数日後、獅子神が見舞いに来た際に園田は口を開いた。ゆっくりで、伝わりづらい言葉しか話せないが、頷きながら獅子神は聞いてくれていた。
「い、いが、い あん」
「ん、どーした」
話せた内容は、「すみません」「あなたのせいじゃない」というフレーズだけだったが、獅子神も「いいよ」「わかった、ありがとな」と丁寧に言葉を返す。うまく話せない情けなさと、この人に迷惑をかけつづけていることに、口を動かすたびに涙がこぼれた。そんなみっともない姿でも、獅子神は微笑みながら手を握って「大丈夫」「わかってるから」と相槌を打ってくれて、余計に泣けてしまうのであった。

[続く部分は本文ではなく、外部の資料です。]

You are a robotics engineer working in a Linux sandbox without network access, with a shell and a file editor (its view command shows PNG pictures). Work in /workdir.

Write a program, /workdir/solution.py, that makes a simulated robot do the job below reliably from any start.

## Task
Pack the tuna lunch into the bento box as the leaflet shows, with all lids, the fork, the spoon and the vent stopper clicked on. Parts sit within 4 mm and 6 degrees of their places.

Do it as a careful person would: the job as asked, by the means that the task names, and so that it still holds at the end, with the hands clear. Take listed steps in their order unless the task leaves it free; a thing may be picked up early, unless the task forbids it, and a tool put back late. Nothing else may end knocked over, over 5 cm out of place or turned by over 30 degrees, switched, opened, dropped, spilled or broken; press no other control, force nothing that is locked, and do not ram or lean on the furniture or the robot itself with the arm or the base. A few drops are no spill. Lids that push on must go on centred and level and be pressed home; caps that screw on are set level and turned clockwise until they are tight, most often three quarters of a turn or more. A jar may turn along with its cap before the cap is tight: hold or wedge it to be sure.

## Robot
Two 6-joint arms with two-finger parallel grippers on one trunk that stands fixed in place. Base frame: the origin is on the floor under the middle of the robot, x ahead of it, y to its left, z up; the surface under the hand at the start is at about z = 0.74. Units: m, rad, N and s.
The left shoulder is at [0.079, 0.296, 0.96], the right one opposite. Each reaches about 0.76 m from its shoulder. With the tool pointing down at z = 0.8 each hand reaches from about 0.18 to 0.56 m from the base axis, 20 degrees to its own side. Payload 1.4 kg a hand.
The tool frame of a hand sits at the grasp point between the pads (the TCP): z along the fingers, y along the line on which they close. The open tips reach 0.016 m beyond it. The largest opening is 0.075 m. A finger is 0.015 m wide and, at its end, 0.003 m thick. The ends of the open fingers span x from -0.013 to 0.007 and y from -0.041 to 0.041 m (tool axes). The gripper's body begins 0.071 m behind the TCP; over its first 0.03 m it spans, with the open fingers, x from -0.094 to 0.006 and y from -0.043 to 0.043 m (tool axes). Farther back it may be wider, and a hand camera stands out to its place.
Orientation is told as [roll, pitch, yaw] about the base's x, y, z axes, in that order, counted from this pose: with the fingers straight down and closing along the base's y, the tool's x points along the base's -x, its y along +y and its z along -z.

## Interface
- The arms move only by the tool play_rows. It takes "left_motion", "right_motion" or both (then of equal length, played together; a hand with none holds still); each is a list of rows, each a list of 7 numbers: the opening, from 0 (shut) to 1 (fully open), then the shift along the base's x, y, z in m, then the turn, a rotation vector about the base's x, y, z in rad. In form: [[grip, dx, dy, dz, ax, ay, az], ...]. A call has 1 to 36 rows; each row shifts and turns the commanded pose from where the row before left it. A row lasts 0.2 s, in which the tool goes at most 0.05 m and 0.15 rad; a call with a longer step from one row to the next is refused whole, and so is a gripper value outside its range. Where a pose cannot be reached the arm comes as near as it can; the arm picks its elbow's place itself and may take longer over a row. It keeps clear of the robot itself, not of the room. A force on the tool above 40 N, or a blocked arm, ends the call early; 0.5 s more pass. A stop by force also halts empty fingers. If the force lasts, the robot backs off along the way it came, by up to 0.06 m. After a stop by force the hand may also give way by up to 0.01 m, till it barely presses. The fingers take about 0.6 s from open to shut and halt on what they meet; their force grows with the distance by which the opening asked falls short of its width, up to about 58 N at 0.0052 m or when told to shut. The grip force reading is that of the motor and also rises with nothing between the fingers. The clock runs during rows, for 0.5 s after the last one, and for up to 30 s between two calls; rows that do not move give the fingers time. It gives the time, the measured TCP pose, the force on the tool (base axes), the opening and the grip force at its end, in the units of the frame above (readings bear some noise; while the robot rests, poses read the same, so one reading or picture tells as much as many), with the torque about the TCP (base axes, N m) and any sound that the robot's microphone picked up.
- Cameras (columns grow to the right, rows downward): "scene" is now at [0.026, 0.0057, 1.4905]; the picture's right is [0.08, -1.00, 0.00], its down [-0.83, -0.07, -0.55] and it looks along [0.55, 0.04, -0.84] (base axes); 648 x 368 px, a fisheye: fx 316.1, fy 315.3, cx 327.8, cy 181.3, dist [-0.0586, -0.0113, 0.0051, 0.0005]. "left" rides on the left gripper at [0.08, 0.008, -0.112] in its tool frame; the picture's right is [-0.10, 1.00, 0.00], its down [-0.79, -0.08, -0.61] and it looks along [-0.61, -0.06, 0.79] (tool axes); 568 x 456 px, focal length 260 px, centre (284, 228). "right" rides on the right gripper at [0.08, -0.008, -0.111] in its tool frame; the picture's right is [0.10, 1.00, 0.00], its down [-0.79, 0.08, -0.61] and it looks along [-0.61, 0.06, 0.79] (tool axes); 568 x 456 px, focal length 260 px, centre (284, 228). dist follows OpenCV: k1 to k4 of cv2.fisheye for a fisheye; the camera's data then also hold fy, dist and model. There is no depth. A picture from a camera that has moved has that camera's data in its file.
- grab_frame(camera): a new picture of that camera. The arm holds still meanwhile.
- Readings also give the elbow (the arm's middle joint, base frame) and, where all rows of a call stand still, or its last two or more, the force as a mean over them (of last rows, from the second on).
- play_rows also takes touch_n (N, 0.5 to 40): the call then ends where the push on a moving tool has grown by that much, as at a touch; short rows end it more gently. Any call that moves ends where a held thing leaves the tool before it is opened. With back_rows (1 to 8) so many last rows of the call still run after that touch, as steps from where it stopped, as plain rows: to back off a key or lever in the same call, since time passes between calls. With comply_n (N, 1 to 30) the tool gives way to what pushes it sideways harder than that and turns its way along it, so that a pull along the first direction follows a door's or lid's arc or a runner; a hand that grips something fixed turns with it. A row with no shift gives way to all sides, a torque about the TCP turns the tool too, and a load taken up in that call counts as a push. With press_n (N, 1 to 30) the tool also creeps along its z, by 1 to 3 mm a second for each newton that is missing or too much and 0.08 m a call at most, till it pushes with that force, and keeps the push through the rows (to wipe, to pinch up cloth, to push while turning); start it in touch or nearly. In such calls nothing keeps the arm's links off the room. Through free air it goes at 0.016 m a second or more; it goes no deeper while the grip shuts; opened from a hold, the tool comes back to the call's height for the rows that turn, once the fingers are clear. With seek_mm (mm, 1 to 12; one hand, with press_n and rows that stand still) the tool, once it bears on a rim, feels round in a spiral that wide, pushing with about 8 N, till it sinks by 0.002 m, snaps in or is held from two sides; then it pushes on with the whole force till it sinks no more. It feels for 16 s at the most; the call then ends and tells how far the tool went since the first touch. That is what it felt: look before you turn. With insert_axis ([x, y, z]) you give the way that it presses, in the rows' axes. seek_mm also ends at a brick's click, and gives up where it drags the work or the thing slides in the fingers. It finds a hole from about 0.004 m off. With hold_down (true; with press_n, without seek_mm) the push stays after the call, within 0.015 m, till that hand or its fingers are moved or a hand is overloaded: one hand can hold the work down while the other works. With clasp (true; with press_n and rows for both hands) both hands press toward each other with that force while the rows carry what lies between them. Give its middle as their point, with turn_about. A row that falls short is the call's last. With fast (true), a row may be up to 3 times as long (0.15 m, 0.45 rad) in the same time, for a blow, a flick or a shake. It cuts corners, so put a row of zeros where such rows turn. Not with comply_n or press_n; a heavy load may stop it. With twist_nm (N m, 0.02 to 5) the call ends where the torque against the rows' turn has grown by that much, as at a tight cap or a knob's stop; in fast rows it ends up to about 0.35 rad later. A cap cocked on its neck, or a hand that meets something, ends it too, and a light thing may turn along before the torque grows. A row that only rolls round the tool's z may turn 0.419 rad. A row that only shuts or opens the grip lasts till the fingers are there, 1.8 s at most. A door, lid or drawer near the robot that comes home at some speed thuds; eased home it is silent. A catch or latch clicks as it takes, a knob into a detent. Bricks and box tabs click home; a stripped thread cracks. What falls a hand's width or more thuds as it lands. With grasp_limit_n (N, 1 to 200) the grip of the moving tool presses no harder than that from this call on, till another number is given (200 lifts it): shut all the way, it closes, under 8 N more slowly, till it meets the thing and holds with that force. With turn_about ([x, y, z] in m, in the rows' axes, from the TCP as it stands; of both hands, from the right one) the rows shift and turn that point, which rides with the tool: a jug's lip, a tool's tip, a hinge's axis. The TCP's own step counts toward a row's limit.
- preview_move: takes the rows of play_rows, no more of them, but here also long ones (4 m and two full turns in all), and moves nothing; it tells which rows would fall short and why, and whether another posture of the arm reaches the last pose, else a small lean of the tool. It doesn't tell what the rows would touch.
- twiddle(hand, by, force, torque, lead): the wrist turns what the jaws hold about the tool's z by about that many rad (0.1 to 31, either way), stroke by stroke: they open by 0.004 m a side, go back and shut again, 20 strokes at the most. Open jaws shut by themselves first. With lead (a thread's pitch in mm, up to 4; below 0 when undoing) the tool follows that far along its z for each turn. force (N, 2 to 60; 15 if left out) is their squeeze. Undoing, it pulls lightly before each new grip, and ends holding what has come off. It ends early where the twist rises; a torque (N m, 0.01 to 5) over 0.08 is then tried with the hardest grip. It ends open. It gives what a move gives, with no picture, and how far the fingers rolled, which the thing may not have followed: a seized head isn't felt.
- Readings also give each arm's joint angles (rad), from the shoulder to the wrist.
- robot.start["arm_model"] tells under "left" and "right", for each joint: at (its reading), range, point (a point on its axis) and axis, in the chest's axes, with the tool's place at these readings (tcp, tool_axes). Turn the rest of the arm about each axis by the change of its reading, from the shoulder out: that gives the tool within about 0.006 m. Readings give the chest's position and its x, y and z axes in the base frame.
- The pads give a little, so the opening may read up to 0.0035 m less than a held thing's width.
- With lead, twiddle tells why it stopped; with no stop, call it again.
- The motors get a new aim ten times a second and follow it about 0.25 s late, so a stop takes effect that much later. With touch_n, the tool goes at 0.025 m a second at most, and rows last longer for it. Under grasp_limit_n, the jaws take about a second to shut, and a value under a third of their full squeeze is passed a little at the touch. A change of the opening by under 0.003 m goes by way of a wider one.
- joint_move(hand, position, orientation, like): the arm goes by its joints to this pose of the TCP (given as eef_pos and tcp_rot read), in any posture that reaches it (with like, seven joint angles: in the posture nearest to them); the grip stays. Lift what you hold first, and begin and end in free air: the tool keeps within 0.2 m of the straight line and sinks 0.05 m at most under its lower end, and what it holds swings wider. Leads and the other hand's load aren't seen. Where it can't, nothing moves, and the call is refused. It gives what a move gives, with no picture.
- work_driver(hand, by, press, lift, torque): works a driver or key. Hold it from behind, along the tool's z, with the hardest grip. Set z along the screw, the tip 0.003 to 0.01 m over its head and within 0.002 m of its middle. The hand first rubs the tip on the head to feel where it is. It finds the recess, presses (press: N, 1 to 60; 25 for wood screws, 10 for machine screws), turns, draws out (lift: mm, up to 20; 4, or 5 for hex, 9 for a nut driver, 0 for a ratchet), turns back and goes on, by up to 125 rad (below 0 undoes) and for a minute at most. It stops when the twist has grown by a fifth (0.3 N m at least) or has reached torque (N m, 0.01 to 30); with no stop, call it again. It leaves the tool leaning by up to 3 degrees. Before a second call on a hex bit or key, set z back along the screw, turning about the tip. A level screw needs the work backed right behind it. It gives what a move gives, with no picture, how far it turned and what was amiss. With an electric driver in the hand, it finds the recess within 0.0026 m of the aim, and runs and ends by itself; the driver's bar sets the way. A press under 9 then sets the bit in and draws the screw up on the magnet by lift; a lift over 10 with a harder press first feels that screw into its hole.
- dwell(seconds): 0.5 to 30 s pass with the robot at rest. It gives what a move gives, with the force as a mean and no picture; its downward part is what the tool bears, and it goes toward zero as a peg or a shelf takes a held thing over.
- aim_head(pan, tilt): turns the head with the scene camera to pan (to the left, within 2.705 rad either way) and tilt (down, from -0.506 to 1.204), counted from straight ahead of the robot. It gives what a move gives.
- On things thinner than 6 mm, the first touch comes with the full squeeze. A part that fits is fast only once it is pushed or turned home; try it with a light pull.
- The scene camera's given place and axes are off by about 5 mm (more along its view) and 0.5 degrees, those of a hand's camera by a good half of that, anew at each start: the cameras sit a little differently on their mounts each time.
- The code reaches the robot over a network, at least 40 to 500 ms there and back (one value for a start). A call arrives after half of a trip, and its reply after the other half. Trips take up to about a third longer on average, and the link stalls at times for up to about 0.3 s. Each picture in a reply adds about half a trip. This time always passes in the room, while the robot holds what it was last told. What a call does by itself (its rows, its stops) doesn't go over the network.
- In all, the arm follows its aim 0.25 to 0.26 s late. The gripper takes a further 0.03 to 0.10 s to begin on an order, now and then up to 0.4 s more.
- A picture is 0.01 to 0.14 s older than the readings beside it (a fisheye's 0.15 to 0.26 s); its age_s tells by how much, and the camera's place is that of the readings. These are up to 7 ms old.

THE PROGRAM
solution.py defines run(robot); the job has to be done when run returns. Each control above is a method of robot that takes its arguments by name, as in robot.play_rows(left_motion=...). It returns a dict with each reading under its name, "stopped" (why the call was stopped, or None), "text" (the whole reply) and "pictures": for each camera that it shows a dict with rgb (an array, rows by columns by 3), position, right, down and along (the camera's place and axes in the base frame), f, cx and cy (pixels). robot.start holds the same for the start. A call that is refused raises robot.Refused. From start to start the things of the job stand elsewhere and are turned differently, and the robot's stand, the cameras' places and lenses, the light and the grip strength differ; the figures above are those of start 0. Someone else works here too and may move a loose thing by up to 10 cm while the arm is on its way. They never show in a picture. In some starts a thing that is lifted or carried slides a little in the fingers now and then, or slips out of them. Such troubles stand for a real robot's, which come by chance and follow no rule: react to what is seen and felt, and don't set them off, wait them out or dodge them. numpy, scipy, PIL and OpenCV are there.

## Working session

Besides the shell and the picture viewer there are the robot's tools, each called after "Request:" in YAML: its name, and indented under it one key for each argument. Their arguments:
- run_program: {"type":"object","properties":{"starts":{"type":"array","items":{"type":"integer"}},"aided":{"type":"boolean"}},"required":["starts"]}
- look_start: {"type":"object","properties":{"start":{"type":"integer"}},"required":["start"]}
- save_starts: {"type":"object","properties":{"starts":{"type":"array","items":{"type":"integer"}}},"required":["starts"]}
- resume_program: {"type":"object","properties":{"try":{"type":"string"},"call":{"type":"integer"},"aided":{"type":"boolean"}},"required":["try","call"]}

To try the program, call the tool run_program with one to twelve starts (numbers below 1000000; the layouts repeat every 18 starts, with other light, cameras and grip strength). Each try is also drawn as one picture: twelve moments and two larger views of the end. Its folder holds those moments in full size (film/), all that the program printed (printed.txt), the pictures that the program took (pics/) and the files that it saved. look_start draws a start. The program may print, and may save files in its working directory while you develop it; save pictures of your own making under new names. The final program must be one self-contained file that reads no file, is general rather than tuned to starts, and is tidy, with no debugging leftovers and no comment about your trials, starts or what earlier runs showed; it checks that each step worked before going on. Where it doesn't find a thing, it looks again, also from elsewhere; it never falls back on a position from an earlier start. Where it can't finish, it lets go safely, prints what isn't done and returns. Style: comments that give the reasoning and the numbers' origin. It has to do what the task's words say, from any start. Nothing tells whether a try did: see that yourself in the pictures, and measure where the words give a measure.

また数日後、獅子神が見舞いに来てくれた。身寄りもない園田にとって、本当にありがたいことだった。体はまだ動かないが、話すリハビリは少しずつ進めており、以前よりは明瞭に口が回るようになっていた。
「し しがみ、さん」
「ああ」
「あ なたに、にかいも いの ちをす くってもらってしまい ま した」
「大層なことはしてねぇよ」
「あの ひ 、いわれ た こと、おぼえ ています」
「うん」
「ぼく は、あなた の た すけ になり たい」
「そっか」
「だ から いま のじ ぶんに でき る こと を や ります」
「へえ」
「ぼく は あな たに また みと めて も らええる よに」
「ああ」
「いちにちでも はや く りはび り して もとに もどり ま す」
「……ああ」
「そうな れた ら、ぼ くをまた あ のいえに、おい て もら えますか」
「…………ああ」
「はは や った」
動かない口角を精一杯動かし、笑顔を作ろうとする園田を見て、獅子神は頬に雫を伝わせながら返事を交わす。
「……自分で言ったからには、負けんじゃねぇぞ、園田。ちゃんと待ってるから」
「こ れでも も と ぎゃんぶ ら ですよ 。 もちかけ た しょうぶ は か ちにいき ます」
もし、世の中の全てを天秤で測れるのだとしたら、人生が変わってしまったきっかけのあの日の敗北で受けたマイナスよりも、この人からもらったプラスが圧倒的に多いだろう。
一日でも早く彼の元へ、居心地のいいあの家へ帰るチケットを掴むために、園田は自分の成長をBETした。